After placement of the sealer, the Activ GP cone is coated with sealer and slowly inserted into the canal to its working length. As a result of the endodontic synchronicity between the file and master cone, hydraulics is generated, which moves the sealer into lateral canals. However, because it is inserted slowly, any excess sealer will extrude out coronally alongside the cone (Figure 6).

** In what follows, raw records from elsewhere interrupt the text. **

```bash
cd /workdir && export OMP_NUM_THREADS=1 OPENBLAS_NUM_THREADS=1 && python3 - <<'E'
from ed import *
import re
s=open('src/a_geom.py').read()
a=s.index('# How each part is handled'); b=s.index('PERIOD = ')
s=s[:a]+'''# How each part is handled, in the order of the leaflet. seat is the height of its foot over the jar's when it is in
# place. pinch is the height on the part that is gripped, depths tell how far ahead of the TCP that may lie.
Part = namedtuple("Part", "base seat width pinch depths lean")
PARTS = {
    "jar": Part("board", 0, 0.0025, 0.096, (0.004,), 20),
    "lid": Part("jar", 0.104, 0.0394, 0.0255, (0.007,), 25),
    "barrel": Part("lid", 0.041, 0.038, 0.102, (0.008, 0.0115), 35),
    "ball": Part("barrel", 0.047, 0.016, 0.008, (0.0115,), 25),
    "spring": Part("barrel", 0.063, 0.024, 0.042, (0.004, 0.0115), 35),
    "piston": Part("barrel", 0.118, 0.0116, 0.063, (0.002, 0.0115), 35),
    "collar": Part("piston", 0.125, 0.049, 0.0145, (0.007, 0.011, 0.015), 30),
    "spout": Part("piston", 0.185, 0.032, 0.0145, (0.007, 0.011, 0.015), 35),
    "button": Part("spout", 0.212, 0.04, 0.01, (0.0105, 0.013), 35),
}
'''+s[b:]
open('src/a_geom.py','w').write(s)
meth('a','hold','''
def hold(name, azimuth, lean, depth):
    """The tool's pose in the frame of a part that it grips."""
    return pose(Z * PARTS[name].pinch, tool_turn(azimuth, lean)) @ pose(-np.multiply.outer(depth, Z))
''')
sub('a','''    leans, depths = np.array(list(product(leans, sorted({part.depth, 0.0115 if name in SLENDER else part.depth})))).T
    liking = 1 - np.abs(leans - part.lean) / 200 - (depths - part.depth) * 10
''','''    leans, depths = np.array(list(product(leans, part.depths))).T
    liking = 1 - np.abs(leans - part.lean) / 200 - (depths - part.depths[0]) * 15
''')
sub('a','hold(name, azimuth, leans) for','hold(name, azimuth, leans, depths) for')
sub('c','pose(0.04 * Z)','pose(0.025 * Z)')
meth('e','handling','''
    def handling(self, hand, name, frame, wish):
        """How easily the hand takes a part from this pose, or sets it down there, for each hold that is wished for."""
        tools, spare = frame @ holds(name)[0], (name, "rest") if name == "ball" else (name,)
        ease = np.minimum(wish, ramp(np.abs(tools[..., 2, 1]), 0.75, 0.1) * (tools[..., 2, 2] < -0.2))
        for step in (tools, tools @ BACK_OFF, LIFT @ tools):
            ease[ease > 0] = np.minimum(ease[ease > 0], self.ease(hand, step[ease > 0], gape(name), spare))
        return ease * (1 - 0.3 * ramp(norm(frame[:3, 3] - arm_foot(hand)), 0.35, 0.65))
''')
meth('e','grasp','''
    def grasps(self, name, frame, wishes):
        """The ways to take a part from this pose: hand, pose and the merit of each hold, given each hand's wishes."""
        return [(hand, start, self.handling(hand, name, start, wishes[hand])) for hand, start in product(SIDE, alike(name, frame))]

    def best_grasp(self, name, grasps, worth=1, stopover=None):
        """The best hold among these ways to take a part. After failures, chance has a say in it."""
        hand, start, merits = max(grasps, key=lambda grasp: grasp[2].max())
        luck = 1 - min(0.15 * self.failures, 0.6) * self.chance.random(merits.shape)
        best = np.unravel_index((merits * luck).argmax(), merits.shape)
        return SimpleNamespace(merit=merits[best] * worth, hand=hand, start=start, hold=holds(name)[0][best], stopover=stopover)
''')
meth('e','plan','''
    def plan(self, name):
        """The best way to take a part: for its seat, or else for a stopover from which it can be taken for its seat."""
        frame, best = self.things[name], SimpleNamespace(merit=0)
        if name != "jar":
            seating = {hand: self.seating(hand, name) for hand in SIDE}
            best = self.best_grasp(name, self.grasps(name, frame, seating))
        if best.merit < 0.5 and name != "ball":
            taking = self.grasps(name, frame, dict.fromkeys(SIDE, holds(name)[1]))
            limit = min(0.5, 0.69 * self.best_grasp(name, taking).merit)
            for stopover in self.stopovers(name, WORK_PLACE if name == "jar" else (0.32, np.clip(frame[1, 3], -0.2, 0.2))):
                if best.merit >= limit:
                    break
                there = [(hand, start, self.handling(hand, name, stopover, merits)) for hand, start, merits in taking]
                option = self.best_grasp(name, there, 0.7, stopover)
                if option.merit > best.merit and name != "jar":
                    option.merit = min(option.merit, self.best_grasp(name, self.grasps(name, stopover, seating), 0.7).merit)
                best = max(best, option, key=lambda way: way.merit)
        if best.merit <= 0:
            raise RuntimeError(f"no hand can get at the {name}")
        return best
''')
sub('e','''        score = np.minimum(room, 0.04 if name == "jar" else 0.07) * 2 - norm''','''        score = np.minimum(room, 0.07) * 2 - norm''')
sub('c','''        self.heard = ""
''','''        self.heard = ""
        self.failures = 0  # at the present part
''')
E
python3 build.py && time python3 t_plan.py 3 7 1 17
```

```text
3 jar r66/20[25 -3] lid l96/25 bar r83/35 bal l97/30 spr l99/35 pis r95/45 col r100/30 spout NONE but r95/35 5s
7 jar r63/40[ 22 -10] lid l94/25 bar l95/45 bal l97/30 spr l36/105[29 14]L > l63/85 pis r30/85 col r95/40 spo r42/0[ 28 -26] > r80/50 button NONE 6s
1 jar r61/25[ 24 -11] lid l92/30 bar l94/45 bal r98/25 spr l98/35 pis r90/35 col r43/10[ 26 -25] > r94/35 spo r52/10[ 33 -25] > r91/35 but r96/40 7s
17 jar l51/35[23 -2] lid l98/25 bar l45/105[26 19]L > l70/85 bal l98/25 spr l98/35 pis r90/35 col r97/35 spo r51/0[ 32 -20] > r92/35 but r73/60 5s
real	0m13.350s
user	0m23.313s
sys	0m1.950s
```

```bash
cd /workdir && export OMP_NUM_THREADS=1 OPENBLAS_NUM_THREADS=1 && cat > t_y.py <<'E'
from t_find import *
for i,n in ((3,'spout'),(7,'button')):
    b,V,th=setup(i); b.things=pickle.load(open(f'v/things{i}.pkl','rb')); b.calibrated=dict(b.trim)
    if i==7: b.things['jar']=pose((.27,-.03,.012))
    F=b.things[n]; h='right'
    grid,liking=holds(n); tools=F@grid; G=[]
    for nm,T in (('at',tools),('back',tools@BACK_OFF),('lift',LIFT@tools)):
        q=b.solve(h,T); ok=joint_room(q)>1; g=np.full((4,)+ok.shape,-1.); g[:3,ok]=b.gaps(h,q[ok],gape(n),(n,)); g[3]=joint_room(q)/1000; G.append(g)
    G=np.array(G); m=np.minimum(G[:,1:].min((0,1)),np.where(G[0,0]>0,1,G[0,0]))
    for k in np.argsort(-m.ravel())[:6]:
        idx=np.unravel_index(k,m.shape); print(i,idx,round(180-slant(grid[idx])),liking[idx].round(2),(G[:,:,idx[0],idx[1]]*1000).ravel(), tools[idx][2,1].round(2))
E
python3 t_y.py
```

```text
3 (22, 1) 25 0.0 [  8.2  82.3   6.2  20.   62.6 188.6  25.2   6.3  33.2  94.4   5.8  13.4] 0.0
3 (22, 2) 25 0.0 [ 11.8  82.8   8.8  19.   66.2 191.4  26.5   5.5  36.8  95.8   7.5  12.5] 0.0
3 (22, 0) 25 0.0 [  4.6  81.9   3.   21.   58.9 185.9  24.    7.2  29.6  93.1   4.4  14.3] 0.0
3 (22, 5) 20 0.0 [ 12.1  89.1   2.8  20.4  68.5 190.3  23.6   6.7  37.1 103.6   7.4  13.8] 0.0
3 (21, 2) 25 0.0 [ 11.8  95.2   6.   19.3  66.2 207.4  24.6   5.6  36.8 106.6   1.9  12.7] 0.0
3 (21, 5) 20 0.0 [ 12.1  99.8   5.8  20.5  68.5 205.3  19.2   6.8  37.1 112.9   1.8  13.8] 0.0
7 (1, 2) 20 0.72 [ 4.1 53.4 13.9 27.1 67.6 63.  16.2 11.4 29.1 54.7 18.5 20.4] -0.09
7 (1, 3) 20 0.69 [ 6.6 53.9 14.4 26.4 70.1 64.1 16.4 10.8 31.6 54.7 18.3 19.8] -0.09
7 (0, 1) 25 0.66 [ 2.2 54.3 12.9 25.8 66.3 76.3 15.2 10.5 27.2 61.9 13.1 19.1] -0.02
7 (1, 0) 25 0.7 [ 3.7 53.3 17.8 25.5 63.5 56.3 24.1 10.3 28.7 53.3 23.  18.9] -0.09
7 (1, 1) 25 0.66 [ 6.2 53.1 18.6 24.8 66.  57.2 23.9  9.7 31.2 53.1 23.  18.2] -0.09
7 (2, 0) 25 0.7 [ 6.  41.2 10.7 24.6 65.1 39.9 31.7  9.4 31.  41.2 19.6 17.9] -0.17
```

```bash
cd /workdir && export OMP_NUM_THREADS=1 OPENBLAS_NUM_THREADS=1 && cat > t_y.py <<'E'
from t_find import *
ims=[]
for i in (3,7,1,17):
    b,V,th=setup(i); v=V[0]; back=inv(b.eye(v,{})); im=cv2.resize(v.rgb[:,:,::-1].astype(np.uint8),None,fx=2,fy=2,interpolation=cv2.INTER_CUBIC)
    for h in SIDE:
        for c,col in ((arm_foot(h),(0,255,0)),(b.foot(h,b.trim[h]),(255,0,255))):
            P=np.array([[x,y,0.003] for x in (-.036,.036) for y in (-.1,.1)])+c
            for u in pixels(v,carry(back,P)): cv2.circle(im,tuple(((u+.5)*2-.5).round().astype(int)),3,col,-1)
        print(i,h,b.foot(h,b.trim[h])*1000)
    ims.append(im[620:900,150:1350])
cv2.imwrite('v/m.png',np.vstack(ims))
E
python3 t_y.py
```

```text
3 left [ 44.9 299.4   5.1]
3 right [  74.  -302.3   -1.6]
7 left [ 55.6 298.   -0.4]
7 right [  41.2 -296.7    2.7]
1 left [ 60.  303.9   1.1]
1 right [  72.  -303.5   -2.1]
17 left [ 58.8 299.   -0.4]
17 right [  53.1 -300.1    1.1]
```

After the cone has been inserted to working length and verified with a digital image or radiograph, it is recommended that the cone be seared off at the orifice and that an additional 1 mm to 2 mm of gutta percha be removed from the canal. After removal of the gutta percha, the Activ GP sealer is placed on top of the cone to act as a final canal cap. This procedure will effectively prevent coronal leakage, which can contaminate the completed root canal.

Conclusion

The Activ GP obturation technique meets two significant criteria. First is the introduction of improved glass ionomer technology that can result in a true monobloc obturation, which allows the creation of a hermetic seal within the root canal. Second, a simple, sophisticated technique has been introduced, which gives the greatest majority of practitioners the ability to produce superior obturation results. The patient is the true beneficiary of this technology (Figures 7, 8, 9).

For More Information
Brasseler USA
Phone: 1-800-841-4522
E-mail: info@brasselerusa.com
Web: Brasselerusa.com

Figures 1A and 1B Cross sections of the coated gutta percha points. The arrows indicate the coating on the gutta percha point. The thickness of the coating is 2 µm. On close inspection, no interface is observed between the surface of the gutta percha point and the glass ionomer coating because of the excellent adhesion (SEM by Quanzu Yang).
   
Figure 2 Light refractive metallograph demonstrating the relationship between the cementum, dentin, Activ GP sealer, and the master cone. The consistency of the preparation (EndoSequence), along with the monobloc obturation achieved with the Active GP System demonstrates endodontic synchronicity. Figure 3 Very high magnification image of the bond created with Activ GP. Note the glass ionomer particles in the gutta percha.
   
Figure 4 The Activ GP Precision Obturation System. Figures 5A and 5B Activ GP Plus cones come with length markings to ensure precision of insertion into the respective root canals.
   
Figure 6 Leakage study validating the use of the Activ GP System. Evidence is seen of the Activ GP sealer going entirely into the fins of this tooth. No discernible leakage is seen alongside the sealer. Also, there is no leakage underneath the glass ionomer “canal cap” that was placed on top of the obturated canal. The tooth was fully immersed in India ink for ten days (Leakage study by Koch and Brave). Figure 7 Clinical case showing lateral canals filled with Activ GP sealer.
   
Figure 8 Clinical case showing premolar and molar obturated with the Activ GP system. Figure 9 Maxillary molar case.